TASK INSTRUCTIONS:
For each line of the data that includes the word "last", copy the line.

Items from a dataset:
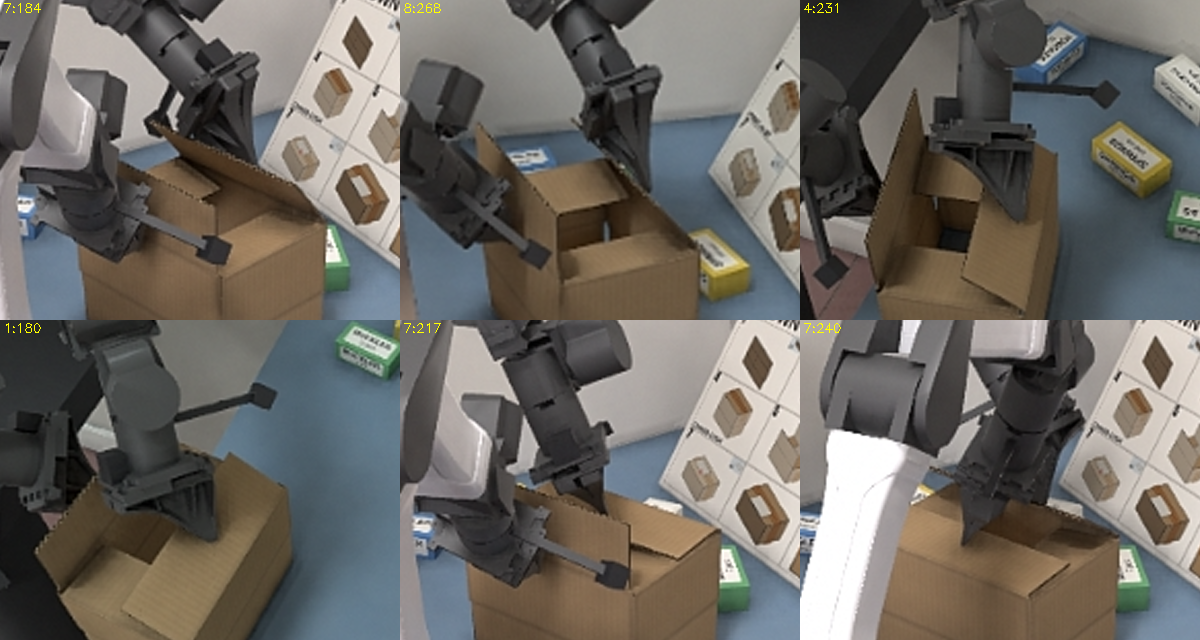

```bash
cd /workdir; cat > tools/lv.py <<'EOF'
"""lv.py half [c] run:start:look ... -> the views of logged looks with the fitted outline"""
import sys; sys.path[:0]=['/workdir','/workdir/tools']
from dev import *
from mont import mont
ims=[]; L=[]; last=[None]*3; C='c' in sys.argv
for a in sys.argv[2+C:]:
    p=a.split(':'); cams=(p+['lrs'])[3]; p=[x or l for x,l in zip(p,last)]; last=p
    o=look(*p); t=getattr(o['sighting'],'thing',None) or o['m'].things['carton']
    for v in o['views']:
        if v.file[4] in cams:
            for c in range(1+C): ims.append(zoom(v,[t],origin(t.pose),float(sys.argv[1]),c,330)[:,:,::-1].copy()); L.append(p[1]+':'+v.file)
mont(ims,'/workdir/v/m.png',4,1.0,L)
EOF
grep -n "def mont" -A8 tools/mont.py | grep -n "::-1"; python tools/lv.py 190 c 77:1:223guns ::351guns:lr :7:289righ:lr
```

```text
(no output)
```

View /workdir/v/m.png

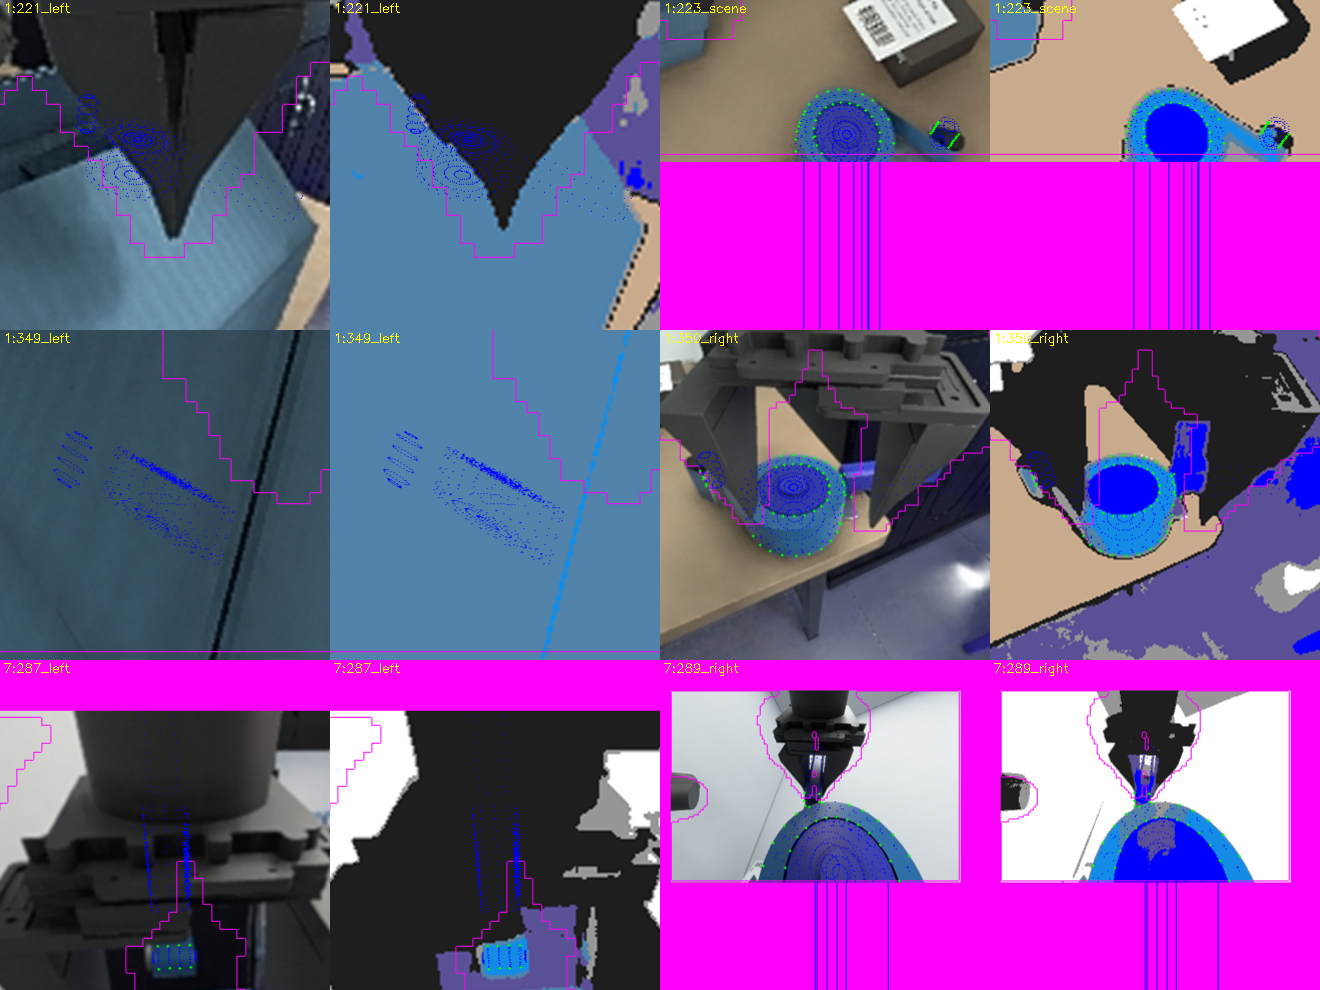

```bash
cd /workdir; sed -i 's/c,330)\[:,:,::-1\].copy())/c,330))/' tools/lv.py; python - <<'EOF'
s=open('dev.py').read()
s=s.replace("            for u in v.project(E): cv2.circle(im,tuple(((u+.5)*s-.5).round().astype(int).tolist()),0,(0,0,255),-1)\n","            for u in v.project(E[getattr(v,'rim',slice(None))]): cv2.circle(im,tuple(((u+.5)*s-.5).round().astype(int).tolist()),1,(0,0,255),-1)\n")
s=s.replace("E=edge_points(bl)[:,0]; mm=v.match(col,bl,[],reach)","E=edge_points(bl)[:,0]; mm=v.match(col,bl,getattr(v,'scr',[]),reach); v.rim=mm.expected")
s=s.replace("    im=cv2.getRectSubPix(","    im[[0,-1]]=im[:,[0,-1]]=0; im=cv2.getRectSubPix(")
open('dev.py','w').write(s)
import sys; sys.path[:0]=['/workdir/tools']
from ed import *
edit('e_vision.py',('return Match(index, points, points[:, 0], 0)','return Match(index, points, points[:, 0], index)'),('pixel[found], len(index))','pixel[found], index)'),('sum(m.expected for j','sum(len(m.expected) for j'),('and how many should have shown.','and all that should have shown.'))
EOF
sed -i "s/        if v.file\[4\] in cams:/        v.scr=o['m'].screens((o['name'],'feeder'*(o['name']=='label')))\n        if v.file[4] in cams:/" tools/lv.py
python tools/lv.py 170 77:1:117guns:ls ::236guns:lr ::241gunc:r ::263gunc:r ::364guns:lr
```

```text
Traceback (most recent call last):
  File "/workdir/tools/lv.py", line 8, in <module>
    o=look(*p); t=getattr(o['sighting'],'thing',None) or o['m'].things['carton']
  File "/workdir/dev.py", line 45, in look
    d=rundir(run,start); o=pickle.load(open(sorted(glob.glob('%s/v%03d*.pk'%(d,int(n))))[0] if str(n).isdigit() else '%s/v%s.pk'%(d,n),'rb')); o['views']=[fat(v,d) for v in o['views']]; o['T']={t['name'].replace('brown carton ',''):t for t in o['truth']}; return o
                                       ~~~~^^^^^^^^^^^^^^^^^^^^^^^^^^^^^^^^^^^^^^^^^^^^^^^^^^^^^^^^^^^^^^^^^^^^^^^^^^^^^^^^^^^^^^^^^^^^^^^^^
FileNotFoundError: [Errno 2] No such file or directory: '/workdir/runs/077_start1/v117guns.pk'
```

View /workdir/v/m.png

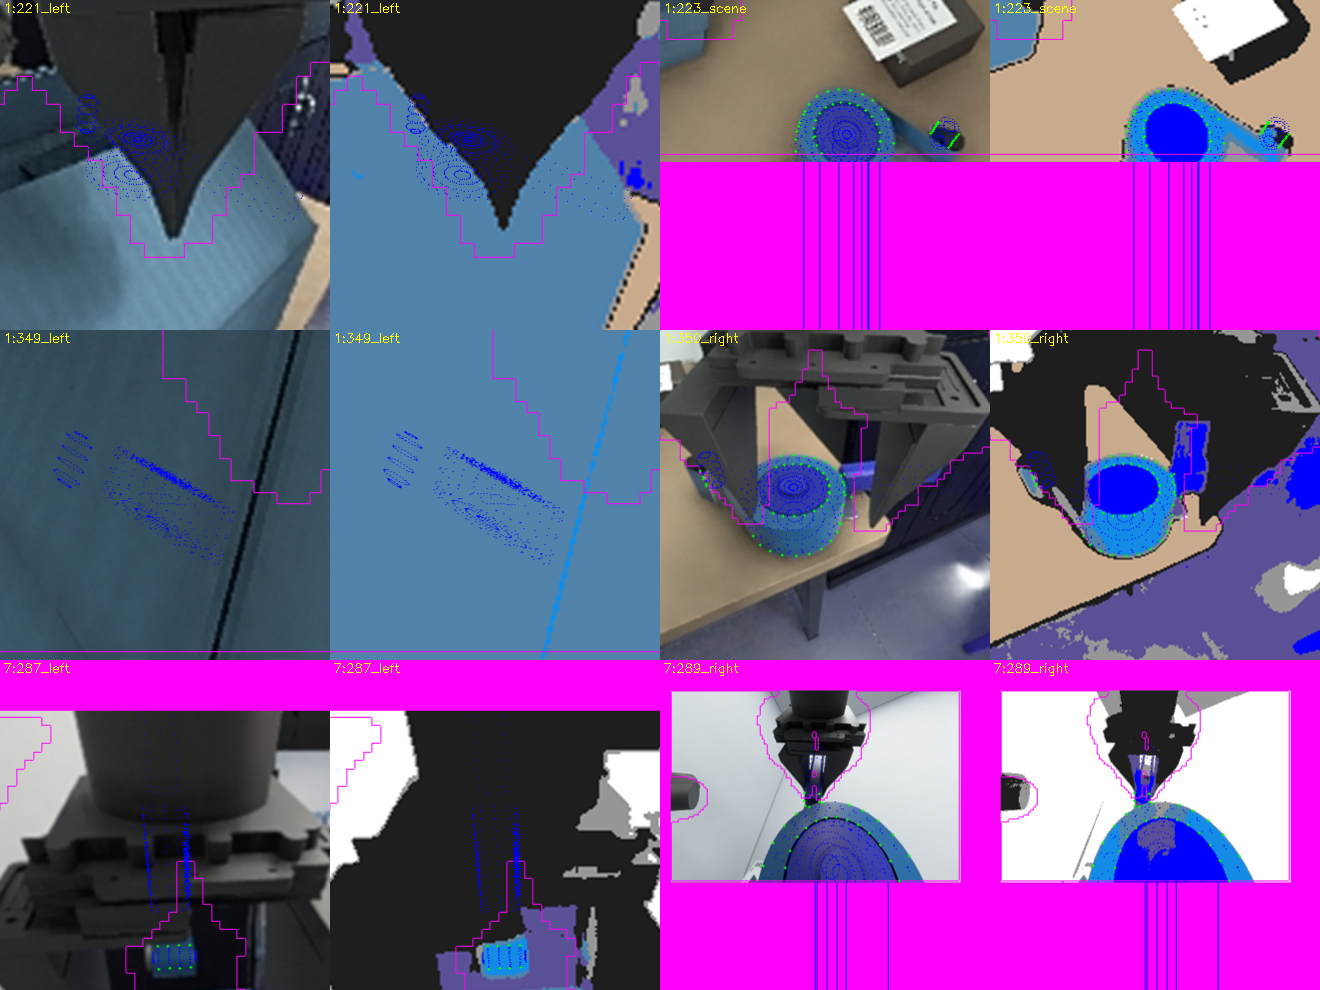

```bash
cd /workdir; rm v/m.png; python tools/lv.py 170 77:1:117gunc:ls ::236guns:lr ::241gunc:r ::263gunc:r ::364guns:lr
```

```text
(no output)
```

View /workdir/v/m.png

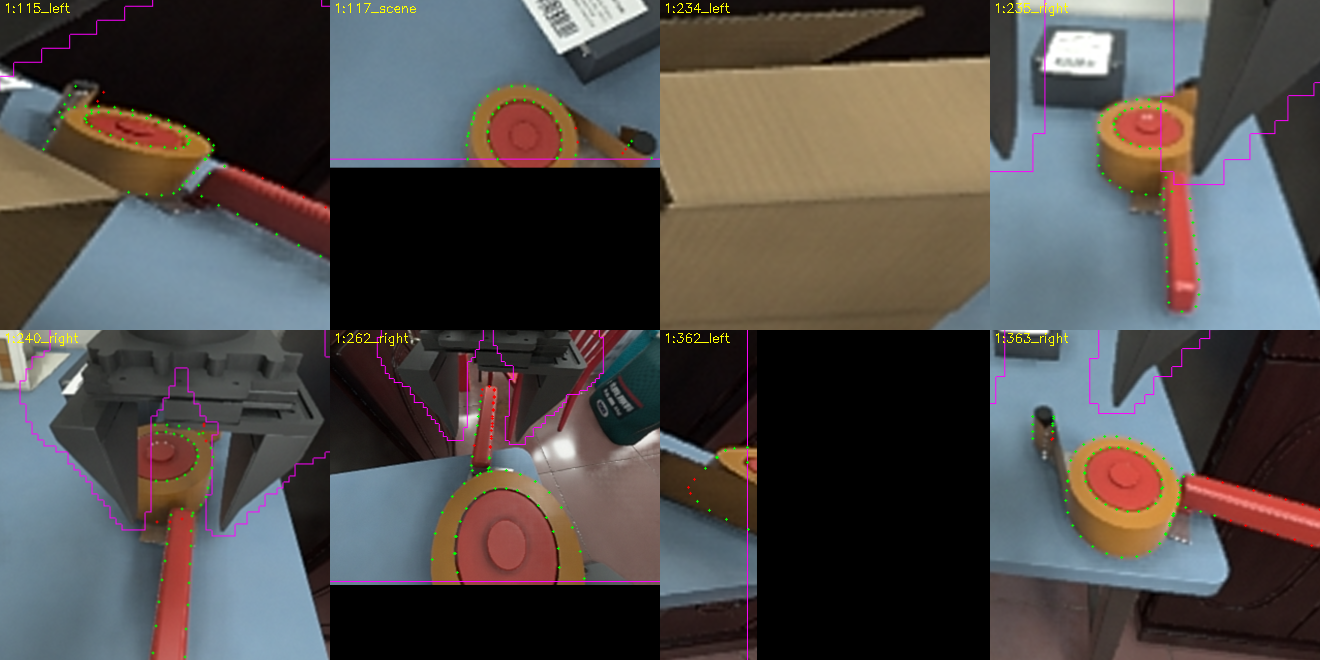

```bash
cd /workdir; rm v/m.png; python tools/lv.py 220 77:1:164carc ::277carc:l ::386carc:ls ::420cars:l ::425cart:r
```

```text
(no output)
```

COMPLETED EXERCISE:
ims=[]; L=[]; last=[None]*3; C='c' in sys.argv
    p=a.split(':'); cams=(p+['lrs'])[3]; p=[x or l for x,l in zip(p,last)]; last=p
Traceback (most recent call last):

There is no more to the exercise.